しかし、だ。もし日銀が政府の国債を売っ払うことが起きると、日銀はいいけど、政府にとっては困る。
何故なら、国債とは政府の借金証書みたいなもので、しかも世間の評価は決してよくないときている。それを中央銀行が手放す、となれば、世間つまり市場は、〝日本の政府の将来はアブナイ〟と見る。
そうすると国債の価値は現実的に、一気に暴落する。それは日本はモウダメポ、と言うに等しく、日本の資産は通貨価値を含めて暴落する。国内外含め民間は国債を政府から買うに、日本という国を担保にして買うのだから、日本の価値が落ちれば、国債は誰も買わなくなる。

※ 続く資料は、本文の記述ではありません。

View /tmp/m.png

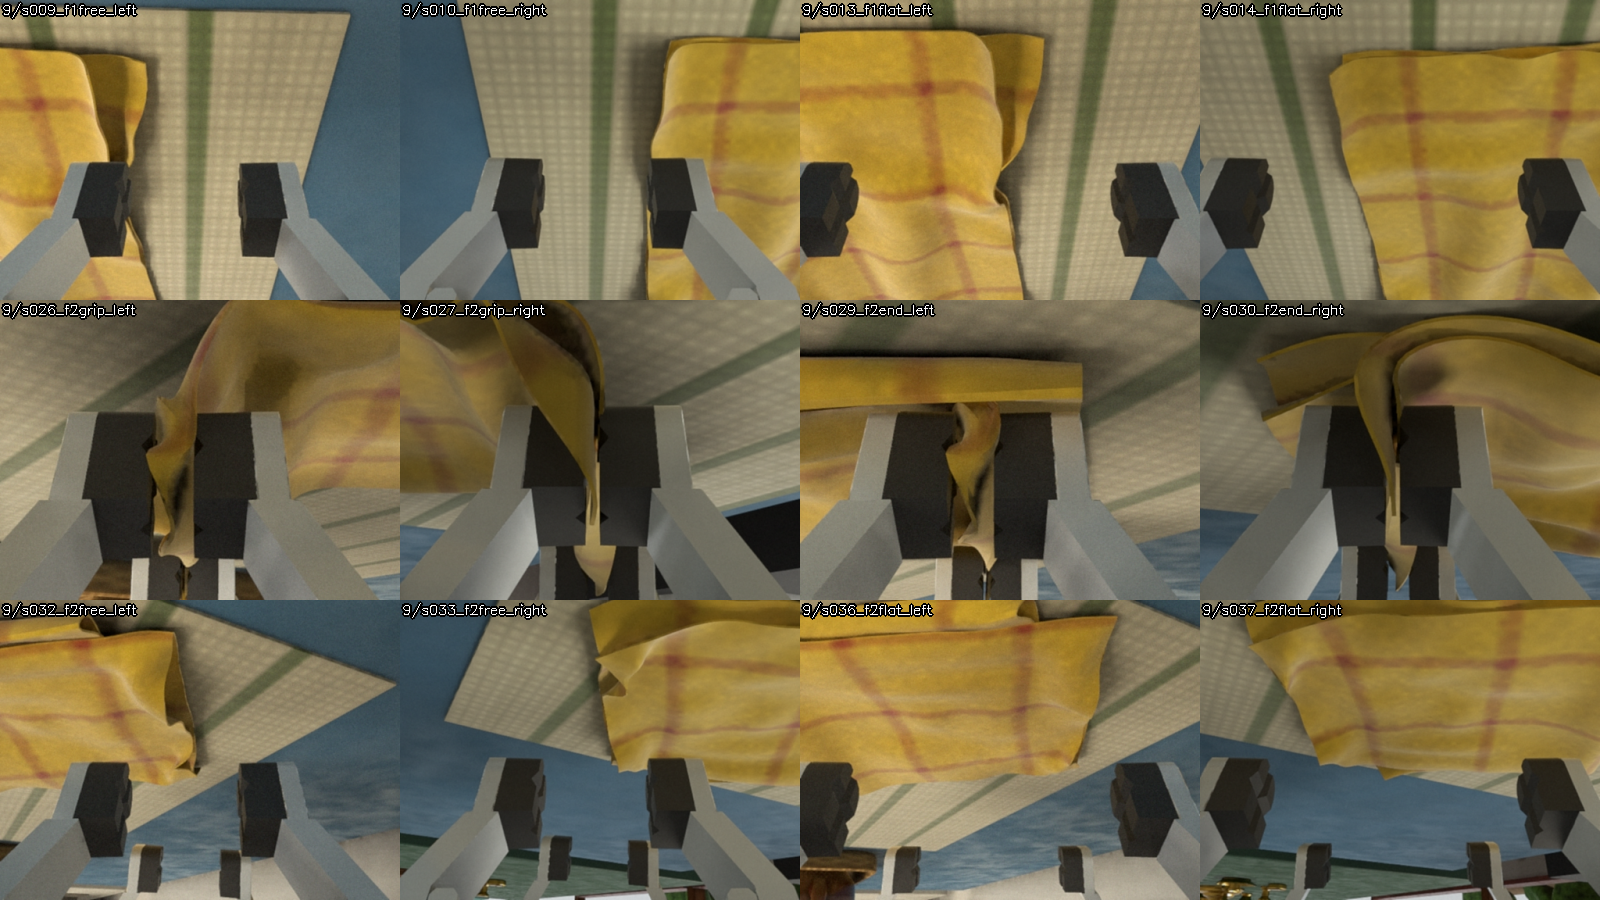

誰も国債を買ってくれないと、政府は全ての機能を停止する。公務員の給与も出ない。公務員は働かなくなる。これが前章で説明した、アメリカの財政の崖やギリシア債務危機で起きた現象だ。
で、バーナンキの提言。
〝日銀は政府の発行した国債を手放さない、と約束しろ〟
これが実行できれば、政府はこの先もジャンジャン国債を発行できるし、日銀はこれを売らないのだから、バランスシート上での資産価値は落ちない。
これ、
ウルトラCな。
え? インフレターゲット達成したら?
一般論で言えば、そのときは経済も成長して税収増えて、将来の見通しも明るくなるだろうから、国債売っても価値は落ちないんじゃないの?
でも、現実は・・・(お察しください)
※1…金融政策の目標を物価安定に絞り、中長期的な物価上昇率の数値目標を中央銀行と政府で共通のものにして、その目標の近くにインフレ率を誘導するように行う金融政策。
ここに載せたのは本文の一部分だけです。